Angélique feignit de prendre la chose en riant.
– Sire, cet excès même de pouvoir m'effarouche.
– Vous n'avez pas à le craindre. Je vous remets mon sceptre. Je sais qu'il est en dignes mains. Voyez, vous avez encore réussi à détourner le cours de ma violence et de nouveau je me confie à votre sagesse pour choisir le jour et l'heure où vous me ferez grâce. Je laisserai au temps le soin de calmer vos appréhensions à mon égard. Pourtant ne croyez-vous pas que nous pourrions nous entendre tous les deux ?
Sa voix maintenant était humble, tandis qu'il tenait ses deux mains dans les siennes.
– Oui je le crois, Sire.
– Alors un jour, ma beauté, vous me laisserez vous emmener vers Cythère, l'île des amours... Un jour... promettez-le-moi.
Vaincue sous ses baisers, elle dit dans un souffle :
– Je promets.
Un jour elle s'agenouillerait devant lui et lui dirait « Me voici... » Et elle poserait son front sur ses deux mains royales. Elle savait qu'elle s'avançait vers cet instant de façon inéluctable, et maintenant qu'elle avait écarté les dangers qui menaçaient sa vie, cette attente de l'amour pesait sur elle et l'emplissait tour à tour d'effroi et de triomphe. Serait-ce demain ? Serait-ce plus tard ? D'elle dépendait la réponse, et pourtant elle attendait, comme pour laisser le choix au destin.
Et le destin se prononça. Un événement affreux, qui endeuillait la Cour de France et atterrait le monde, devait hâter la reddition d'Angélique. Elle venait de passer trois jours à Paris pour y traiter des affaires avec M. Colbert, et, s'étant attardée ce soir-là chez le ministre, elle regagnait sa demeure. Devant l'hôtel du Beautreillis la silhouette d'un mendiant clopinait dans l'ombre bleue des nuits de juin sans lune. Elle reconnut Pain-Sec quand il s'approcha de la portière.
– Va à Saint-Cloud ! Va à Saint-Cloud, fit-il de sa voix rauque.
Elle voulut ouvrir la portière mais il la repoussa.
– Va à Saint-Cloud, j'te dis. Y en a des choses qui s'y passent là-bas... J'en viens moi-même avec la carriole du vinaigrier... Y a d'la distraction là-bas, c'te nuit. Vas-y donc...
– Je ne suis pas invitée à Saint-Cloud, mon vieux Pain-Sec.
– Y en a une autre qui n'est pas invitée et qui y est pourtant... C'est la Camarde17... Et même que c'est en son honneur qu'on fait la fête. Vas-y donc voir...
Angélique pensa tout à coup à Florimond et son sang ne fit qu'un tour.
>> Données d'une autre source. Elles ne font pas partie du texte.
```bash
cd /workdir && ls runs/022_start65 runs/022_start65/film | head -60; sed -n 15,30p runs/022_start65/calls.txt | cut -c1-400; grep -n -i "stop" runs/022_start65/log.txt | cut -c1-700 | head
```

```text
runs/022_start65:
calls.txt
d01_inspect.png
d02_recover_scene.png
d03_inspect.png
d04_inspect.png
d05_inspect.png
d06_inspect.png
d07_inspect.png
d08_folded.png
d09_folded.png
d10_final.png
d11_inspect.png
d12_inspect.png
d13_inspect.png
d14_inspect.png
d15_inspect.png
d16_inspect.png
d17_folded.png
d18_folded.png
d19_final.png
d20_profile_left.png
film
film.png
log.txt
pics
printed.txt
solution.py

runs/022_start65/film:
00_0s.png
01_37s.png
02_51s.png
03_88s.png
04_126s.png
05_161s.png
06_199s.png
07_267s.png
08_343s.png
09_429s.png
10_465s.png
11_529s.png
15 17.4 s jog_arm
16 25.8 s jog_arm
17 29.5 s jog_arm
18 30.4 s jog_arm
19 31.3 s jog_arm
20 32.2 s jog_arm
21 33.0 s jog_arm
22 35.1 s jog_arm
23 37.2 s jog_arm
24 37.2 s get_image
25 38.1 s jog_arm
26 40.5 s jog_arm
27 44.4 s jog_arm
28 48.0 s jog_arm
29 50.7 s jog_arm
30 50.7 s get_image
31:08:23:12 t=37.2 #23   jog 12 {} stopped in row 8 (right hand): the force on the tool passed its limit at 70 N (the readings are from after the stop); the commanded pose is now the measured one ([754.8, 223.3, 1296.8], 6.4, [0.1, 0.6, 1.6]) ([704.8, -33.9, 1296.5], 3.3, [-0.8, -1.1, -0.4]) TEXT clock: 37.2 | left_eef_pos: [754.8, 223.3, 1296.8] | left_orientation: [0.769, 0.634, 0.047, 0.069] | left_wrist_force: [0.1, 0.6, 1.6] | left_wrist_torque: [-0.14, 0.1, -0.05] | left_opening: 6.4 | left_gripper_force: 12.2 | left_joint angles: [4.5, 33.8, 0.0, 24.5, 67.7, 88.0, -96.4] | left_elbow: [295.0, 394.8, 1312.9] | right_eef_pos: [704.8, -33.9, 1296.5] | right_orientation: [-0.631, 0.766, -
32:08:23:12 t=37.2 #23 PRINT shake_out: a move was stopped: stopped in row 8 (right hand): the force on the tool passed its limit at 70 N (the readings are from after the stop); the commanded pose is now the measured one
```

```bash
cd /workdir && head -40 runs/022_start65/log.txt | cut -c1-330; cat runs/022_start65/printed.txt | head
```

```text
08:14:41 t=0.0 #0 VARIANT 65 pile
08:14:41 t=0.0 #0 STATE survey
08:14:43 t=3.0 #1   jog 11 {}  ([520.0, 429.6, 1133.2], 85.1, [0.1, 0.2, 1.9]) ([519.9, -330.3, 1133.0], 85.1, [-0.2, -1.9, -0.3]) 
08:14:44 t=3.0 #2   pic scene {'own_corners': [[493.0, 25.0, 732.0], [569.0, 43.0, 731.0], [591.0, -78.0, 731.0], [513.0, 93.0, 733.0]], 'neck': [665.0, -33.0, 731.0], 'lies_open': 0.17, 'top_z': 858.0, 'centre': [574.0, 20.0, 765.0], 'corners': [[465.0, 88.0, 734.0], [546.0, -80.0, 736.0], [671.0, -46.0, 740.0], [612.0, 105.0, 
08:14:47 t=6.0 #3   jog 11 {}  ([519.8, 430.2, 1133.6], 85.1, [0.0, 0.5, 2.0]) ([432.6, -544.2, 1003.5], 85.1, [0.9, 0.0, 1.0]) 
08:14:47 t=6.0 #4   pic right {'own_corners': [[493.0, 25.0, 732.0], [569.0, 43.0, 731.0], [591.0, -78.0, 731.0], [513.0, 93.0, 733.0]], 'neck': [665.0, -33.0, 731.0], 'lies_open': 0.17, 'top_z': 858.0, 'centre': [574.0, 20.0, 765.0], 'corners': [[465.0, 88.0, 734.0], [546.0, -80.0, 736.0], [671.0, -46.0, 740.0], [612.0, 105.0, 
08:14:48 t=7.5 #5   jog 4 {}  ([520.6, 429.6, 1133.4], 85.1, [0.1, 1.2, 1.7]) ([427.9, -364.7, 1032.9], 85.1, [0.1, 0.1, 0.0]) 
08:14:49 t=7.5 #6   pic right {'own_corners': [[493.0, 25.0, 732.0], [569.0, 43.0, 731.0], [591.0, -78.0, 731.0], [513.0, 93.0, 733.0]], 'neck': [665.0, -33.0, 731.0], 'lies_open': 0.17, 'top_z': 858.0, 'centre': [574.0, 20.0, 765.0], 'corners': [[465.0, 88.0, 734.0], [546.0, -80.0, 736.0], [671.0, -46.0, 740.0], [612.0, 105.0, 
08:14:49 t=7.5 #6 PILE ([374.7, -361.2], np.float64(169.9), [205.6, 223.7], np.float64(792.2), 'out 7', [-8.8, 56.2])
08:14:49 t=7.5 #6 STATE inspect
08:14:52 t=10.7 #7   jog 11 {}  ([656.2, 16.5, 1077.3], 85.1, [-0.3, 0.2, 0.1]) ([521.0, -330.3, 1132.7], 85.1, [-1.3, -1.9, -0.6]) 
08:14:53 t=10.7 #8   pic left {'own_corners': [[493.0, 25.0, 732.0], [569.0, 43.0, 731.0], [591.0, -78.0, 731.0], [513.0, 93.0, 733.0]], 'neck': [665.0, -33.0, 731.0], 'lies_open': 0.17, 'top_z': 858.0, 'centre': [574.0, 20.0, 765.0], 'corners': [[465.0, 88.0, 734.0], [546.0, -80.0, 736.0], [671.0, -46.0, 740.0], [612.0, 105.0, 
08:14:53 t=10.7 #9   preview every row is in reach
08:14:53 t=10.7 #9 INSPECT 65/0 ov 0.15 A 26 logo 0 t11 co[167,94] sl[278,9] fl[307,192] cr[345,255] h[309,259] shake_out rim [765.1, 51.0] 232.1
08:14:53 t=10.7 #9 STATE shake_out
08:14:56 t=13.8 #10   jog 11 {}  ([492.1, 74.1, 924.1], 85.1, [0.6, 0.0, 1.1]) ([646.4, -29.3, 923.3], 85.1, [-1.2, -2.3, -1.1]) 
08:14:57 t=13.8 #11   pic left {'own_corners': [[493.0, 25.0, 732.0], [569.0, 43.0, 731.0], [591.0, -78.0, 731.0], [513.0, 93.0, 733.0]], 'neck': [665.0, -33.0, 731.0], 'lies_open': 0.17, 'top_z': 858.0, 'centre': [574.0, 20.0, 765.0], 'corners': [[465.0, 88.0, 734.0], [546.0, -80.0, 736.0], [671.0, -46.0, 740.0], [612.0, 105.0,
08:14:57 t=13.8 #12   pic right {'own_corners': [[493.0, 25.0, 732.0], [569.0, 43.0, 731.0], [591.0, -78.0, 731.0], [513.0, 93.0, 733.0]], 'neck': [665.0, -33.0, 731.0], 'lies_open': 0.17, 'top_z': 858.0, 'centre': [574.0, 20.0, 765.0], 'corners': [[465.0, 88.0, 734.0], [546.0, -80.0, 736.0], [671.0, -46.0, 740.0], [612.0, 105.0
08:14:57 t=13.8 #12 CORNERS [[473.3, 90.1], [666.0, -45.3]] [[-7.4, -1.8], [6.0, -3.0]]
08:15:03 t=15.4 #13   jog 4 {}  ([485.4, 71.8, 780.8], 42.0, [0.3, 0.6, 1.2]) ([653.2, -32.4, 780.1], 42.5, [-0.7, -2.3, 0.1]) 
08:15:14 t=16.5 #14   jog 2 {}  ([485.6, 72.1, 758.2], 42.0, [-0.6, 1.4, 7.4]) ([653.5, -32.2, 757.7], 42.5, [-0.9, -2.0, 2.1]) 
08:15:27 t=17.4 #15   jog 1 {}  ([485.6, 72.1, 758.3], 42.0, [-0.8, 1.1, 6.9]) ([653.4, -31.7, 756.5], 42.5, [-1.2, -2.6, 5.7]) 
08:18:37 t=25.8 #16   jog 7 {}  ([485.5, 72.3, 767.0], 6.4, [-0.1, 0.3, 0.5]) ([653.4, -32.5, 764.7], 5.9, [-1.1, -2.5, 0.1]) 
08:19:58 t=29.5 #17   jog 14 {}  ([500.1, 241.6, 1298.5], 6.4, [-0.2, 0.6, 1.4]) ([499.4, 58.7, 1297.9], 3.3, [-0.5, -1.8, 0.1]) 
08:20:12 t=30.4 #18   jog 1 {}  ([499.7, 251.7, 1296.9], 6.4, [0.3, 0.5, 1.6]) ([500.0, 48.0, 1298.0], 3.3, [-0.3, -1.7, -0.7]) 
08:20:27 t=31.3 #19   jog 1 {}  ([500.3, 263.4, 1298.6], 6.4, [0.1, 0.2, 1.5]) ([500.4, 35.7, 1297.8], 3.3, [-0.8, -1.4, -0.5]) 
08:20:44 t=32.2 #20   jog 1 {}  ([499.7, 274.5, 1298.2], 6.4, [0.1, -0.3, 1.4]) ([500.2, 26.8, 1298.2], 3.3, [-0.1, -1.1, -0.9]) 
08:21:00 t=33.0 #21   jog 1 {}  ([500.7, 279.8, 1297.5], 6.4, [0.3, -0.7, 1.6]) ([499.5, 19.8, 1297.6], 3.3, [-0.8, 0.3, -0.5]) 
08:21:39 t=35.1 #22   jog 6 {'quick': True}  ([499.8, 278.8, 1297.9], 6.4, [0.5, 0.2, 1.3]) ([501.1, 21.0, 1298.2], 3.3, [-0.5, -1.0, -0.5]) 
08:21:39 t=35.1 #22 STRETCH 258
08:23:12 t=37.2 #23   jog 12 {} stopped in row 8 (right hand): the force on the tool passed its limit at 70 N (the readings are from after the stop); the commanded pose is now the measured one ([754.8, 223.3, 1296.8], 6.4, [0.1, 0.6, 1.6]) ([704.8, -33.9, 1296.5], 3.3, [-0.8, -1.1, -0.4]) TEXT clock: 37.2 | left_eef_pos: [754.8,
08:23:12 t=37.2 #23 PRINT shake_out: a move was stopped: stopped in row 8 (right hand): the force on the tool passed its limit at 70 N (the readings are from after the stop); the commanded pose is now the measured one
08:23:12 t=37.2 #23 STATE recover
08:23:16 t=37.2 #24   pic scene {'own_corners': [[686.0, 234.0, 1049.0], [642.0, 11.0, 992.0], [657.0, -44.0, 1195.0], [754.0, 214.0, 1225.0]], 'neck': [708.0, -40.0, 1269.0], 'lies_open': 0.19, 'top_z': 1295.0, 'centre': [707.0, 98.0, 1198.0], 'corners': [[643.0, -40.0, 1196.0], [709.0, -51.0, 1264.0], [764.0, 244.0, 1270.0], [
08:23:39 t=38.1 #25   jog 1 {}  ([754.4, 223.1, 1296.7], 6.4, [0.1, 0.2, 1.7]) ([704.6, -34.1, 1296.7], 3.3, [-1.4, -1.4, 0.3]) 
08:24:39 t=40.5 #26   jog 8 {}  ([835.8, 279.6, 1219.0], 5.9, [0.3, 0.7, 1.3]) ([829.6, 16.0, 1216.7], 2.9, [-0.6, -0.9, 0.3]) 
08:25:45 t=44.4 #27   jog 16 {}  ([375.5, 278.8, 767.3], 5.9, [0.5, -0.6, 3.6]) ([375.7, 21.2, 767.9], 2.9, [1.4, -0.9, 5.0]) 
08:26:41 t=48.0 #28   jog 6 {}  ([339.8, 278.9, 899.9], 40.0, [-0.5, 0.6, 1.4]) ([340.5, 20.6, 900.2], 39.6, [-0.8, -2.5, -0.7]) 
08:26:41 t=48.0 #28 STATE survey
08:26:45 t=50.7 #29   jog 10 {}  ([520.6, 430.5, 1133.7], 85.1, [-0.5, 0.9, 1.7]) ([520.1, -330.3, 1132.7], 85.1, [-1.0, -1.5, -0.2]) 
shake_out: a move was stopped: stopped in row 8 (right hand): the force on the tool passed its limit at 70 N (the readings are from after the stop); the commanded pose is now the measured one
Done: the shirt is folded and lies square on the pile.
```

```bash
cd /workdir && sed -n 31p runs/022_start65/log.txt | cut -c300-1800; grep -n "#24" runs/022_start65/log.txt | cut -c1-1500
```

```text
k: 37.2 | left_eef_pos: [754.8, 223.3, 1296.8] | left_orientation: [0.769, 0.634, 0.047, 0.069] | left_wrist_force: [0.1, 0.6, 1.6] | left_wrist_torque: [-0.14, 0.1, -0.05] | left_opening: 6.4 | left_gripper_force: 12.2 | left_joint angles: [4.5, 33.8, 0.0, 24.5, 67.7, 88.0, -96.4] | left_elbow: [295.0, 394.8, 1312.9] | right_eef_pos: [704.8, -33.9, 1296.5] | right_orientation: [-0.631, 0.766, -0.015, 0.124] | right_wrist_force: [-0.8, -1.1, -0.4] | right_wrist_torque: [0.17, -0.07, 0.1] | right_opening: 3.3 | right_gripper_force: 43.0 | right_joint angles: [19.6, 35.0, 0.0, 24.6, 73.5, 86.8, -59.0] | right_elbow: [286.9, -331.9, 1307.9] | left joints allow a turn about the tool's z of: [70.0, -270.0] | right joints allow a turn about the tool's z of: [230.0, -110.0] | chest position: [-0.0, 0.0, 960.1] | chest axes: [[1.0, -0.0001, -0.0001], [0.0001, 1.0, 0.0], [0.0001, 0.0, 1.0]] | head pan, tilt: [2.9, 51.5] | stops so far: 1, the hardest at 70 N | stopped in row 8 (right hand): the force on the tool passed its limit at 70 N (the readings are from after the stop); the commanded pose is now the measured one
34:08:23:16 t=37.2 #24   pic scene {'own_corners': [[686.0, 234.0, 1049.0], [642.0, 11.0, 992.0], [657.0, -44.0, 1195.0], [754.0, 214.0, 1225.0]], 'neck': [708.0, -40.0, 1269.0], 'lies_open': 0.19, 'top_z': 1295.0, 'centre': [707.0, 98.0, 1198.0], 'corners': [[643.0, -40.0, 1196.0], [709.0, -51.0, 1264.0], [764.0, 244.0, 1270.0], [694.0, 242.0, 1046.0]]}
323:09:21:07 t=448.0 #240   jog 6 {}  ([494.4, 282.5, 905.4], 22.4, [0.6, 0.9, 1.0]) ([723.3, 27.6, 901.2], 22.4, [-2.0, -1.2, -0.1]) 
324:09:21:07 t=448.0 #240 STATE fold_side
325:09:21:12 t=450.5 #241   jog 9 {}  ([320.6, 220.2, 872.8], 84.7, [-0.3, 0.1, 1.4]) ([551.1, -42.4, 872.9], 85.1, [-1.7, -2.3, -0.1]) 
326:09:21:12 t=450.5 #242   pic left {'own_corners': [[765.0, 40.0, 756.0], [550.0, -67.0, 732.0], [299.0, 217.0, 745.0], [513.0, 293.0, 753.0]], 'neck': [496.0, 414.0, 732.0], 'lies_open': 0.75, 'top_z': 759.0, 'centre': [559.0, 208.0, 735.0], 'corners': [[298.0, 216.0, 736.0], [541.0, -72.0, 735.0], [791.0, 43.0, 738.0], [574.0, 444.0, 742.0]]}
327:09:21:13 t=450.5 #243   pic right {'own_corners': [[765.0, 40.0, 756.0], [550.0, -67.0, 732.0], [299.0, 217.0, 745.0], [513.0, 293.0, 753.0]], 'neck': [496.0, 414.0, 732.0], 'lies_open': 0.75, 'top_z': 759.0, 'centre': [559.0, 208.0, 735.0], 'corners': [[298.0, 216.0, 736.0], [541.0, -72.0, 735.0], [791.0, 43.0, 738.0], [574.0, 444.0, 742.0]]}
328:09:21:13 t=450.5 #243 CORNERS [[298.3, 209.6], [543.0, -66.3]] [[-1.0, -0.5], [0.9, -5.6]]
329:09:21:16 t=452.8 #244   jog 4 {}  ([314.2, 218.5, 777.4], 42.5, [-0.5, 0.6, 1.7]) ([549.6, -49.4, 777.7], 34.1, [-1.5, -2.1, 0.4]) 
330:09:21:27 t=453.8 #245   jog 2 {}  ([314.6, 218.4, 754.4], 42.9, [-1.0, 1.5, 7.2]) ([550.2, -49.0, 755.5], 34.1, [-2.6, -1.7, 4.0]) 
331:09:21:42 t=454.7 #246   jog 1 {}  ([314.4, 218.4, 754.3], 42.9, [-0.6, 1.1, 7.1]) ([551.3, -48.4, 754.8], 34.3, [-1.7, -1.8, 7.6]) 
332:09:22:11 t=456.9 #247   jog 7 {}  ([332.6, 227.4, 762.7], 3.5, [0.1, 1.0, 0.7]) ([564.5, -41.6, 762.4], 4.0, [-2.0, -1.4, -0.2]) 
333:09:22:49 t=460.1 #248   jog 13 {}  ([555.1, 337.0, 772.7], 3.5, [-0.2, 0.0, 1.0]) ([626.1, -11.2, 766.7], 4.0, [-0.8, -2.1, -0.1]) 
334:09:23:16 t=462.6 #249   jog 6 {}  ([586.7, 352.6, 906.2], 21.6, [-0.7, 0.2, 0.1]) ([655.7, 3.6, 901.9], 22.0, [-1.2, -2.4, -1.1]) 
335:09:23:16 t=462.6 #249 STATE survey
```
– Que se passe-t-il ? Que sais-tu ?
Mais le vieux vagabond s'éloignait déjà en grommelant.
Angélique, indécise et perdant la tête, cria au cocher de partir pour Saint-Cloud. Le nouveau cocher ayant servi chez la duchesse de Chevreuse possédait beaucoup plus de philosophie que son prédécesseur. Il eut cependant un petit sursaut et fit remarquer que sans escorte traverser les bois à cette heure de la nuit représentait un danger. Sans descendre de voiture elle envoya réveiller trois laquais et le maître d'hôtel Roger. Ceux-ci montèrent à cheval et, bien armés, encadrèrent le carrosse, qui tourna en direction de la porte Saint-Honoré.